日経記事「所得の再配分を政府が担う色彩が強まり、大きな政府につながって改革の流れに逆行するとの見方もある」のトンチンカン

2006年3月30日付『日本経済新聞』5面に自民税調が所得税率・控除の見直しを検討項目案を大筋了承したという記事が出ている。ネット版掲載の記事までの部分はほぼファクトを語っており問題ないと思うが、それに続く80行にもわたる印刷紙面版の記事は変な記事だ。

論じられようとしていることについて羅列しつつ、それぞれについて「しかしそれにはこれこれの異論もある」と言っているのだが、その内容にこの記者は意味が判っているのかと感じさせる稚拙さがあり、しかも「~という意見もある」と必ずしも自分の意見ではないという予防線ばかり張っている。

例えば、党税調内に低所得者の所得控除拡大や、最高税率の適用範囲の拡大によってその財源を確保しようとする意見があることを紹介するのに続けて「だが、所得税の累進度合いが高まれば、努力して成功した人が高い税金を払う仕組みが強くなる。所得の再配分を政府が担う色彩が強まり、大きな政府につながって改革の流れに逆行するとの見方もある」といった具合だ。
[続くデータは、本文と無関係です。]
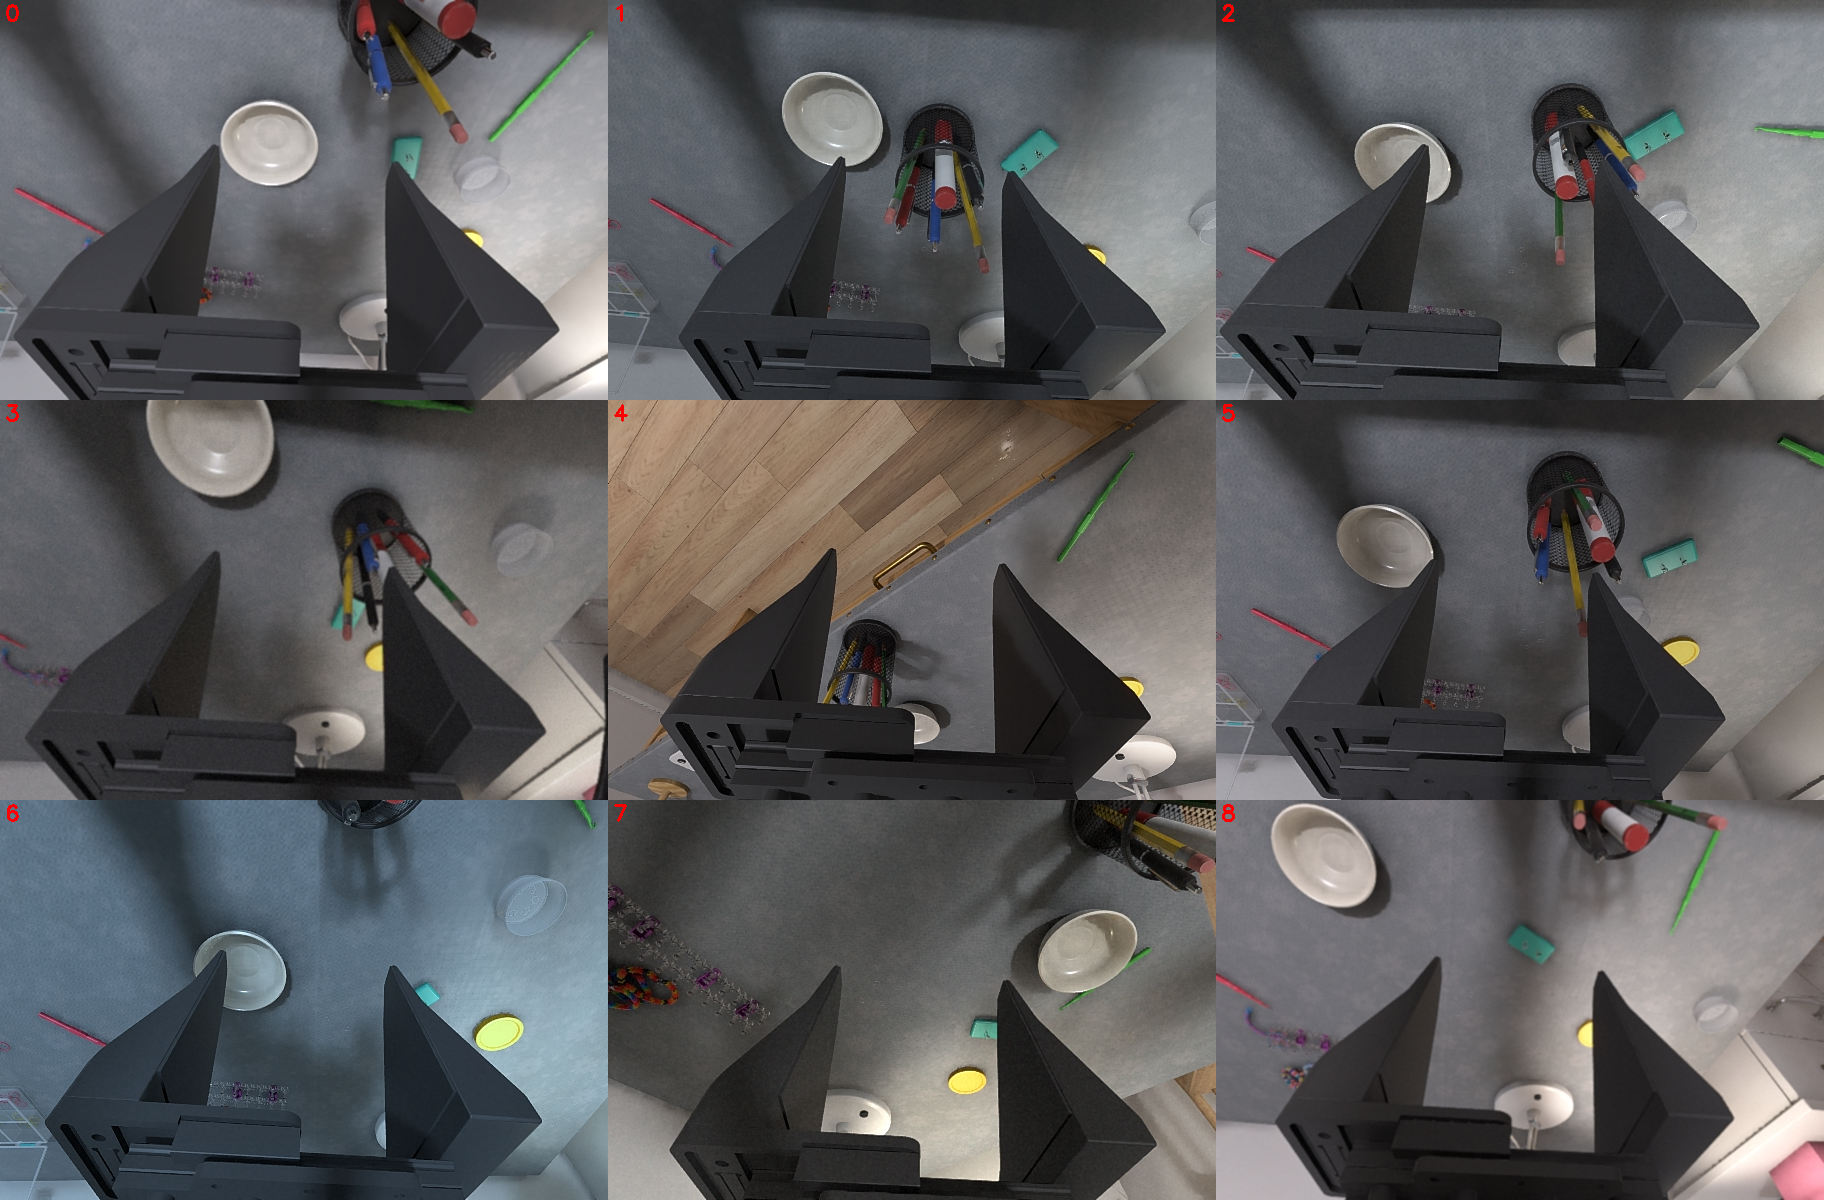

記者がそのような意見を持つのは自由だし、自民党税調内にそのような意見があることを紹介するのはいい。しかし、政府の「所得再配分」の機能を強化することが「大きな政府につながる」というのは意味がわからない。むしろ「政府の役割を外交・軍事など限られた分野に限るべき」といった「小さな政府」の考え方によって政府の経済政策の範囲を徹底的にそぎ落としていった時に、最後に残る政府でなければできない2~3の使命の一つが「所得再配分機能」なのではないか。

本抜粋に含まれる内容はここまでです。